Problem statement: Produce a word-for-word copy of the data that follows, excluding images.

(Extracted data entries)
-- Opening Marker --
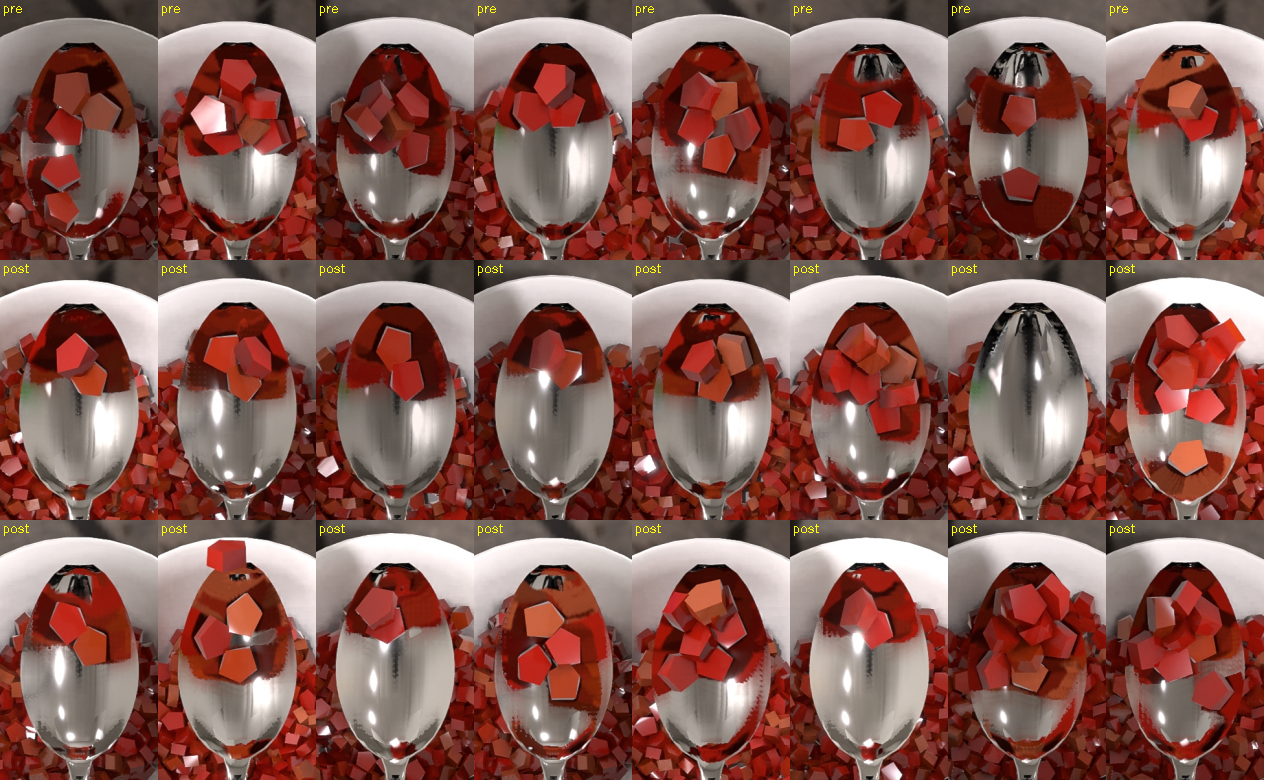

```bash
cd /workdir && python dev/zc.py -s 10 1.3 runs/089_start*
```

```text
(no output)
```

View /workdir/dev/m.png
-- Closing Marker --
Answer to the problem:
```bash
cd /workdir && python dev/zc.py -s 10 1.3 runs/089_start*
```

```text
(no output)
```

View /workdir/dev/m.png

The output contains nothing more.